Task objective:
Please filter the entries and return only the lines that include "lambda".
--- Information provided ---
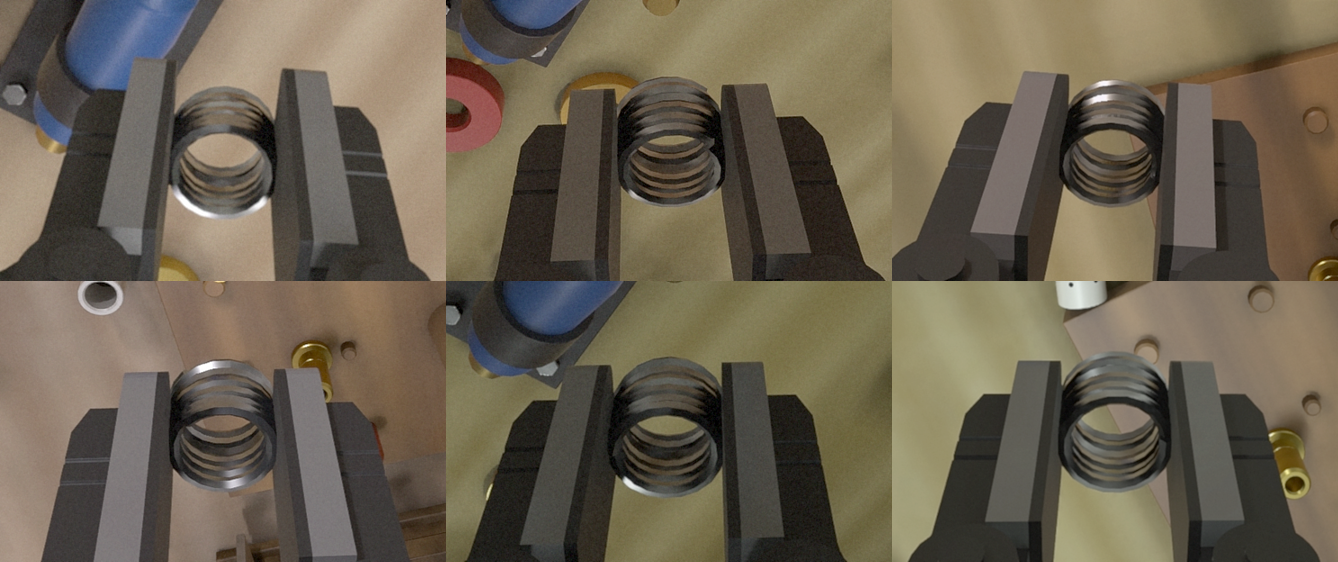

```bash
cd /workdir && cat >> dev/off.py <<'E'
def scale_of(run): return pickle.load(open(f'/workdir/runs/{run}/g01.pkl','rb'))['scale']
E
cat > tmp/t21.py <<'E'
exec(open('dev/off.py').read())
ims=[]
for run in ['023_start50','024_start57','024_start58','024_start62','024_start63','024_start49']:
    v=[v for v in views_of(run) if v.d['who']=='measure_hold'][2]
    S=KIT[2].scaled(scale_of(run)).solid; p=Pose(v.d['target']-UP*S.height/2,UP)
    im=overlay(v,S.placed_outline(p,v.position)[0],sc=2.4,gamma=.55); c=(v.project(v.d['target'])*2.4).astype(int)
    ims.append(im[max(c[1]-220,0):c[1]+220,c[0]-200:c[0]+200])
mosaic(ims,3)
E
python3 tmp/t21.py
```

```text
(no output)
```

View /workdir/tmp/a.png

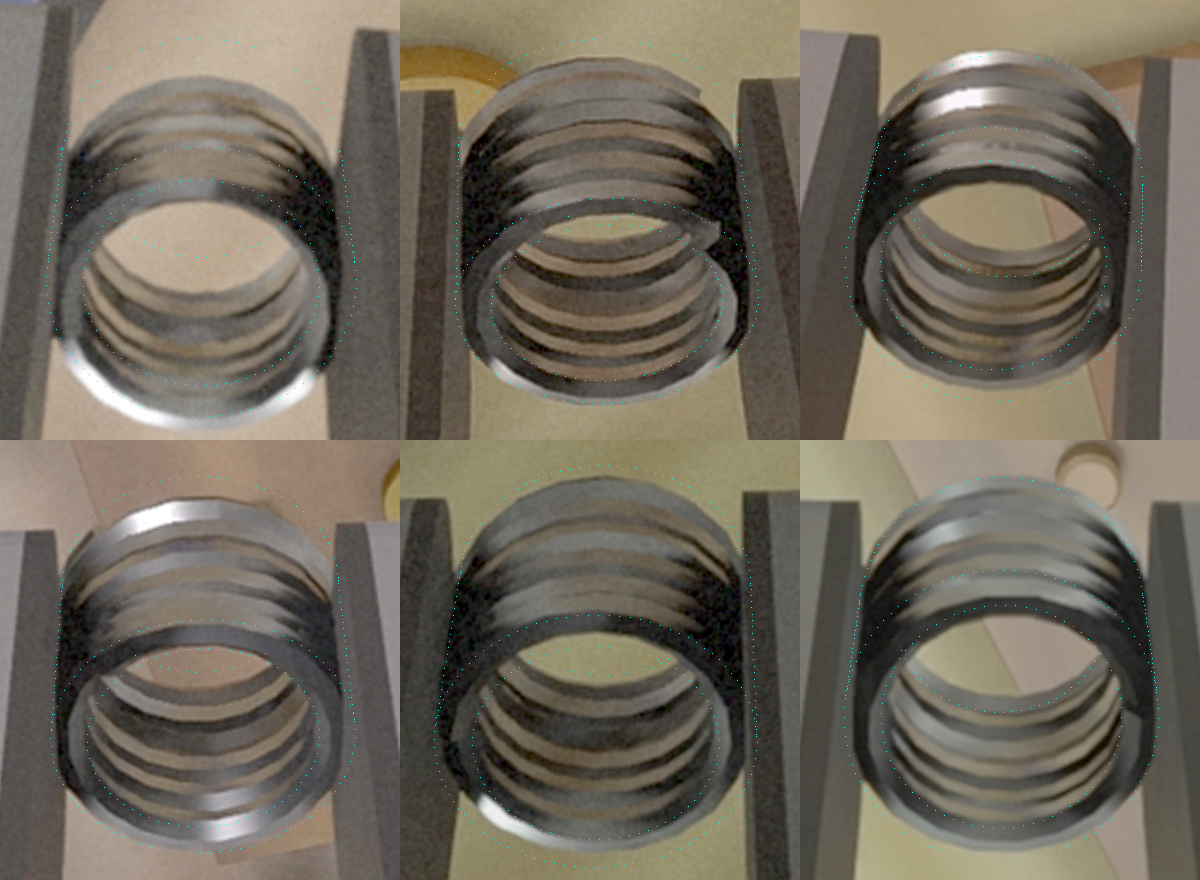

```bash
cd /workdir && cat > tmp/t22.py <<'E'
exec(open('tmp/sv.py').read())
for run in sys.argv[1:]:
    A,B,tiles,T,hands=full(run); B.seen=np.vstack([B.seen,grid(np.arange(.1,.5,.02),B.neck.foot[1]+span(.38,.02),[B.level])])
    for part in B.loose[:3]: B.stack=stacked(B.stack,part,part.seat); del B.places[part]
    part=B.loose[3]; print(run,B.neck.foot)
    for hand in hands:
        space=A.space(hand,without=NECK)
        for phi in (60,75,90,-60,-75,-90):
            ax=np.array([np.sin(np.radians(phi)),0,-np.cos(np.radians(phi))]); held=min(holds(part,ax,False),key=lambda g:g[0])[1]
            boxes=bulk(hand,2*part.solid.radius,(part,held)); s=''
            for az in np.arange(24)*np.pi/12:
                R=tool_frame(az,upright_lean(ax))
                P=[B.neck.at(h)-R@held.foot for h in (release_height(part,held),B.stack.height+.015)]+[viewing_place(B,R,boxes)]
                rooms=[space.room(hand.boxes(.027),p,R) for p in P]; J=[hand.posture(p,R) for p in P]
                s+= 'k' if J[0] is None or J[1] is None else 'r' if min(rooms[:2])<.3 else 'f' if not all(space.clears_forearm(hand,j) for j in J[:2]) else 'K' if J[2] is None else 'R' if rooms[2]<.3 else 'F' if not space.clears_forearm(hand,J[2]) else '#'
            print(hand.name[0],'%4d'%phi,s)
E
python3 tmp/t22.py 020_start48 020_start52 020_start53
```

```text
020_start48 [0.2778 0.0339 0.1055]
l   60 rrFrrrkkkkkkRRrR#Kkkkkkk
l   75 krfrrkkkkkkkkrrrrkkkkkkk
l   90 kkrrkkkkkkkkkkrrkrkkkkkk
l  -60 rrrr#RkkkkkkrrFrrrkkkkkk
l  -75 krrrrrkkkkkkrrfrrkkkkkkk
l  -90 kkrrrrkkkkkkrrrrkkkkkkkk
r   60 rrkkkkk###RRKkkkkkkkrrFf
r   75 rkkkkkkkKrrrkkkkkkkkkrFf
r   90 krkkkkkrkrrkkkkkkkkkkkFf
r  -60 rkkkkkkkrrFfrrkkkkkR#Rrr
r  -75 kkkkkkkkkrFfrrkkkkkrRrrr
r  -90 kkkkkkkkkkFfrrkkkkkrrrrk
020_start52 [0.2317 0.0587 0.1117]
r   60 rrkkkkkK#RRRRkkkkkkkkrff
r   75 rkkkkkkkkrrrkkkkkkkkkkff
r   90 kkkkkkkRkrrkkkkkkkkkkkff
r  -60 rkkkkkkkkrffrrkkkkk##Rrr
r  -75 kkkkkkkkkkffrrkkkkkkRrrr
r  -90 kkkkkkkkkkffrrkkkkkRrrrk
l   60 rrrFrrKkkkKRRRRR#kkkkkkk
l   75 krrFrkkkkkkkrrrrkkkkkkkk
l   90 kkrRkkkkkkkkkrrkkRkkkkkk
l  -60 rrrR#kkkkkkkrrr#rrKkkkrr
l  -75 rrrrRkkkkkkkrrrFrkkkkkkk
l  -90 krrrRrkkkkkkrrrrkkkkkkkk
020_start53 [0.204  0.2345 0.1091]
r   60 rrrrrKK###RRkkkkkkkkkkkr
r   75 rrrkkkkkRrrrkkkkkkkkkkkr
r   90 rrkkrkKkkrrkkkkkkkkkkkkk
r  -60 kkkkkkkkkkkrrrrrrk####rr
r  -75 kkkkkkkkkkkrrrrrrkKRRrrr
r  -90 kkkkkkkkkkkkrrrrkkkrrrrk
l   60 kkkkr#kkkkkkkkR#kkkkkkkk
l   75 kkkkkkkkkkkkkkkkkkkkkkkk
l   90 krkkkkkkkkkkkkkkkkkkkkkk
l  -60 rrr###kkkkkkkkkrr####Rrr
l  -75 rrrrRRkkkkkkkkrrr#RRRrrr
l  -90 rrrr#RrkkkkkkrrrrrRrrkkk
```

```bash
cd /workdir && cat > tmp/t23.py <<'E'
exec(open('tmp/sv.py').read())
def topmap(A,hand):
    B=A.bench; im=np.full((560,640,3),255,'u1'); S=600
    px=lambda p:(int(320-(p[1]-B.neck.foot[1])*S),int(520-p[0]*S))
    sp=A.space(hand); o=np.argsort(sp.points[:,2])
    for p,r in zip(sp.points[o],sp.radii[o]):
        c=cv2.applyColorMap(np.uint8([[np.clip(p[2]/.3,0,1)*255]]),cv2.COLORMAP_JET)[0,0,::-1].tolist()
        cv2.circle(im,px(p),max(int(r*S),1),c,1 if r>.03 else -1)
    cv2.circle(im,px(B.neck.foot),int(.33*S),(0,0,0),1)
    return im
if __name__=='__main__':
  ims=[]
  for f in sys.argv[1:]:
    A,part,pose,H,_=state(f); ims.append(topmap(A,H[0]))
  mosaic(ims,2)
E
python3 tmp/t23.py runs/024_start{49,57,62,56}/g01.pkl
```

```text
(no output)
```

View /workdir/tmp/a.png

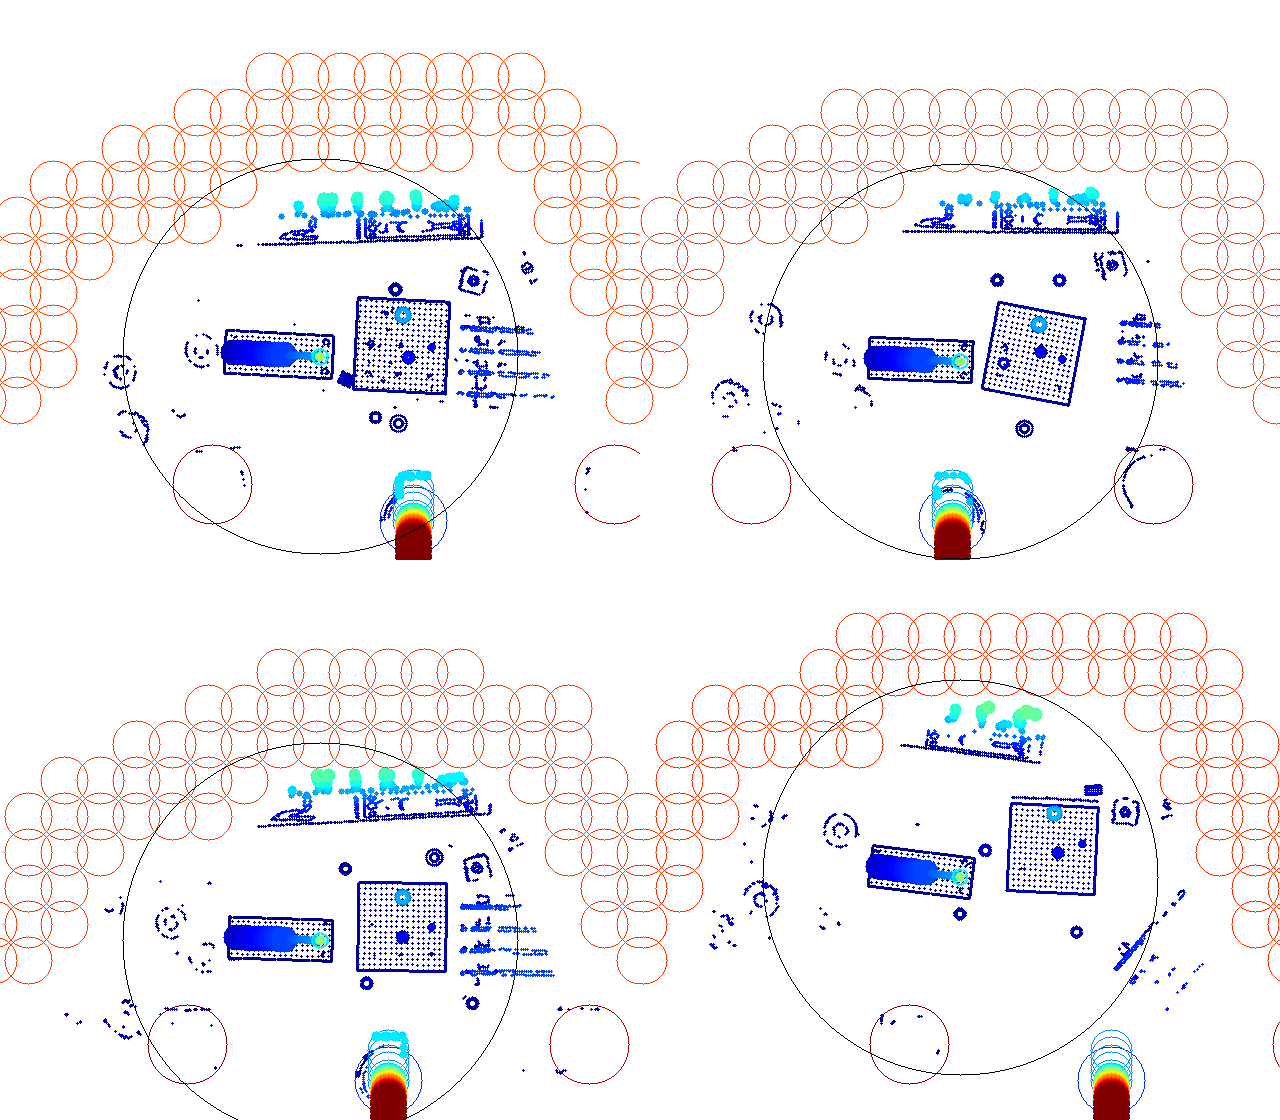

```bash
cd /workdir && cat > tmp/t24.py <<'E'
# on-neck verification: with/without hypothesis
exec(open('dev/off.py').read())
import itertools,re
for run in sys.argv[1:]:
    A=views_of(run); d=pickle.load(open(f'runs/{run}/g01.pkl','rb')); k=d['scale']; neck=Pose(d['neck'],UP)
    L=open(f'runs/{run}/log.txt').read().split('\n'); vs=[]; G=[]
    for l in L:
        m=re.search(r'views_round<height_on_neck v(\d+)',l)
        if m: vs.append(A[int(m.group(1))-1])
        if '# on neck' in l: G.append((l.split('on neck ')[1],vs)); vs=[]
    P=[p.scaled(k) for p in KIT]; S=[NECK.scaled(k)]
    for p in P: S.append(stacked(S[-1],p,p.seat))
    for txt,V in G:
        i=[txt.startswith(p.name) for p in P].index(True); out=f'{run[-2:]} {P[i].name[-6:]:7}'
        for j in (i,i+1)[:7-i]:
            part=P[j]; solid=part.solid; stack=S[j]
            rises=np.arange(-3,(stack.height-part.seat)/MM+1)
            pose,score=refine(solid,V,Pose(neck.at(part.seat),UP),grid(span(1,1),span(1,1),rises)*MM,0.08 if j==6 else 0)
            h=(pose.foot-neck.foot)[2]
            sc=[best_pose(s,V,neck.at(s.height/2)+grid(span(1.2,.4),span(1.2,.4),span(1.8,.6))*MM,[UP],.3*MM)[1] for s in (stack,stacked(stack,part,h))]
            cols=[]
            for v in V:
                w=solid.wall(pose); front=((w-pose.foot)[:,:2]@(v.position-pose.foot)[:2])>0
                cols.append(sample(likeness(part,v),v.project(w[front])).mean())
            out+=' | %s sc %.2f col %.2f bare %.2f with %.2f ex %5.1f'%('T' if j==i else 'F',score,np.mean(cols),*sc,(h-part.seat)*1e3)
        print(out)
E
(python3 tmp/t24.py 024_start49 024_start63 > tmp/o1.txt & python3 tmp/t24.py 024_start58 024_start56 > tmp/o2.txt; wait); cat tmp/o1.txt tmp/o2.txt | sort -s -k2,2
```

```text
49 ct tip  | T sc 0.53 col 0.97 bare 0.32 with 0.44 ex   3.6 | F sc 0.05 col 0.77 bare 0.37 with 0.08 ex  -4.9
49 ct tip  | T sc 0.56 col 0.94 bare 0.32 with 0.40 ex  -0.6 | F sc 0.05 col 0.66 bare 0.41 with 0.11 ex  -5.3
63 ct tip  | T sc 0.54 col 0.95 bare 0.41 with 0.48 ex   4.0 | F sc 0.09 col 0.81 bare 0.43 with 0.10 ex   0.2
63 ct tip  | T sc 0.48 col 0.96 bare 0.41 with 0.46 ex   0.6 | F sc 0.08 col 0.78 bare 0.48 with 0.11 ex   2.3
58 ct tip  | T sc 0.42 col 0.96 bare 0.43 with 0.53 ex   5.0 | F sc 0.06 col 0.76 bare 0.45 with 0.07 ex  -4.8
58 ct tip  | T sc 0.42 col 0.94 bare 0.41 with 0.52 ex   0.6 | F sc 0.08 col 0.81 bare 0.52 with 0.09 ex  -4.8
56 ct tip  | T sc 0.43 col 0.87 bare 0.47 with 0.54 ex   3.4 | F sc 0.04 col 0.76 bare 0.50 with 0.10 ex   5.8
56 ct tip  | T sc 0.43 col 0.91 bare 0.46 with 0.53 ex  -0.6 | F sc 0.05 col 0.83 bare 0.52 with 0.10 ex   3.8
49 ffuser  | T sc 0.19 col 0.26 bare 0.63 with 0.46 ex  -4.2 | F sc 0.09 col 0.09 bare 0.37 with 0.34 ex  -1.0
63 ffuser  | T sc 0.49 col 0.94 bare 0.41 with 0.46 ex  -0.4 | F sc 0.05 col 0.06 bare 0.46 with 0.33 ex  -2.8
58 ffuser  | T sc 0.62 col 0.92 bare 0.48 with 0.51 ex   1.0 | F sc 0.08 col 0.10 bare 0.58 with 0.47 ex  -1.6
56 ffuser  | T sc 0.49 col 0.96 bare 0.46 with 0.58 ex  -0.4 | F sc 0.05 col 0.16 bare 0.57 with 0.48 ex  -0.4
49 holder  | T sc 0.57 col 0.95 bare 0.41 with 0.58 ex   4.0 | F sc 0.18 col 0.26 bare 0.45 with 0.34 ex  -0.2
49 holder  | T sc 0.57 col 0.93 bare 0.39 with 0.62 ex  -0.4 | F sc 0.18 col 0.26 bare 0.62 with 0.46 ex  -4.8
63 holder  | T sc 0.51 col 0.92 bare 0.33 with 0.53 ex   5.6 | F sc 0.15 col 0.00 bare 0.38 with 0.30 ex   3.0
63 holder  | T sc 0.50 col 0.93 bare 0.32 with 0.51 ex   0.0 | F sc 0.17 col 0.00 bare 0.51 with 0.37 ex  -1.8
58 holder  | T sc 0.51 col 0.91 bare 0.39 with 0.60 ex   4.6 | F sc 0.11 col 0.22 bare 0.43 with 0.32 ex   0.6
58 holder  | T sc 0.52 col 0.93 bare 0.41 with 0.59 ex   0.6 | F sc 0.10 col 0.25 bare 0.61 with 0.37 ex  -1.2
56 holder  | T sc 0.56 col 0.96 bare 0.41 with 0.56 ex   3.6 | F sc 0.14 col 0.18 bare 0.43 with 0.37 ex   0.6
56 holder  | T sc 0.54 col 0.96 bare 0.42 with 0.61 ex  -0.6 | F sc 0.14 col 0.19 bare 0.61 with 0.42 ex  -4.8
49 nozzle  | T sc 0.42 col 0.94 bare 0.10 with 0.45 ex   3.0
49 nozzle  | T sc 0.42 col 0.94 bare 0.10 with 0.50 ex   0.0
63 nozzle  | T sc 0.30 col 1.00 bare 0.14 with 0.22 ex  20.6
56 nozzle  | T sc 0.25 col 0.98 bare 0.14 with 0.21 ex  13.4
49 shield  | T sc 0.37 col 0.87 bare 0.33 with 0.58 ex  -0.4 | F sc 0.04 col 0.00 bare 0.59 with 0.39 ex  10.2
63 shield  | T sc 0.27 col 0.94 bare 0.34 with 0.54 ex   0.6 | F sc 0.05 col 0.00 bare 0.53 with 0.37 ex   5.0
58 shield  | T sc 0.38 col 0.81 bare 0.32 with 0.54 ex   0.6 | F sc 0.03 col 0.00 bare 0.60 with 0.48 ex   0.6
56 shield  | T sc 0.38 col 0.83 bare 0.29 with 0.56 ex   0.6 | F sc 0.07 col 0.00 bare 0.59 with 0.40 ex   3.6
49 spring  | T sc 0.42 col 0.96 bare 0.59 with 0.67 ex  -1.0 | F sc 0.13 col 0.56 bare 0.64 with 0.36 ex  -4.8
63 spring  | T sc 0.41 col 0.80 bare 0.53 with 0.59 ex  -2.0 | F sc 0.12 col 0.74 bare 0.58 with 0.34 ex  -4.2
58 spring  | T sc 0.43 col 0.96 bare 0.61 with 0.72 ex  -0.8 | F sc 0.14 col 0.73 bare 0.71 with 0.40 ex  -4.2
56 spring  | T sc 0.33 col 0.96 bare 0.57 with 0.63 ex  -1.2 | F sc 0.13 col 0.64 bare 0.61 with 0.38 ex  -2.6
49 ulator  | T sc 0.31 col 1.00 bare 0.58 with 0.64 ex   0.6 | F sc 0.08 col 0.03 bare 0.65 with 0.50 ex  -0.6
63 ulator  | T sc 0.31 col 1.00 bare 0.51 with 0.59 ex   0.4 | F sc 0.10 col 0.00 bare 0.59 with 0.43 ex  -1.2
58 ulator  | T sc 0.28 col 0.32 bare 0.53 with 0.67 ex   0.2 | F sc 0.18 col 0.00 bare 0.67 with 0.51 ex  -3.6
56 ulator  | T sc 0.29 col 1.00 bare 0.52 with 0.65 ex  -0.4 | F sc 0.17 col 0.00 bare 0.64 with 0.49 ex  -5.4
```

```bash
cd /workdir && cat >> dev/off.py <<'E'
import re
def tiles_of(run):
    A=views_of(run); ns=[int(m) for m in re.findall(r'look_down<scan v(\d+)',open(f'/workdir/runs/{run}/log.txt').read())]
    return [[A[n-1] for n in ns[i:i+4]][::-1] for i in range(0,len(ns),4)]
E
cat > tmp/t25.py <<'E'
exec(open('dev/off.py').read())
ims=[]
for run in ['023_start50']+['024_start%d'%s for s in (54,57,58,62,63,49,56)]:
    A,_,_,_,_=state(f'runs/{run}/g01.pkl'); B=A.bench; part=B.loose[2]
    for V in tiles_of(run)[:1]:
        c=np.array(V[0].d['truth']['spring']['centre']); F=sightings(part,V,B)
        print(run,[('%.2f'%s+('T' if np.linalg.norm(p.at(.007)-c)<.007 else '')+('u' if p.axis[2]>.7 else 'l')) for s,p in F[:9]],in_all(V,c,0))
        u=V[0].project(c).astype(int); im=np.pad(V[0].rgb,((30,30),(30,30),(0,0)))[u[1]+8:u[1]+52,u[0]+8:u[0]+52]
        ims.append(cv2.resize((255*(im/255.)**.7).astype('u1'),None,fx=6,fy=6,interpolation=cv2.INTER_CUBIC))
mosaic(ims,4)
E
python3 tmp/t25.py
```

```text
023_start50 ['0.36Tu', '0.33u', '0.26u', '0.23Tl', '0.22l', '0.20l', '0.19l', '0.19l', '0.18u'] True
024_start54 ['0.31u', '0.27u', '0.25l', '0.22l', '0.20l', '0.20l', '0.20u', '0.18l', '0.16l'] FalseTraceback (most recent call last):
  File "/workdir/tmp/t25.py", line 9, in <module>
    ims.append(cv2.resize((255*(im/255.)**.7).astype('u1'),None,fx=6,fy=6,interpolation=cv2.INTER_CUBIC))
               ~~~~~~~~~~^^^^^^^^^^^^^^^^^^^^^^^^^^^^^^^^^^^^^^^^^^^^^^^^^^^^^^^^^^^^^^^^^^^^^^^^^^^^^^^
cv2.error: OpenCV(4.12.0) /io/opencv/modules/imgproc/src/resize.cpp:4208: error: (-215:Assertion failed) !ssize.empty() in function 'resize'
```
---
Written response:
            ax=np.array([np.sin(np.radians(phi)),0,-np.cos(np.radians(phi))]); held=min(holds(part,ax,False),key=lambda g:g[0])[1]
    px=lambda p:(int(320-(p[1]-B.neck.foot[1])*S),int(520-p[0]*S))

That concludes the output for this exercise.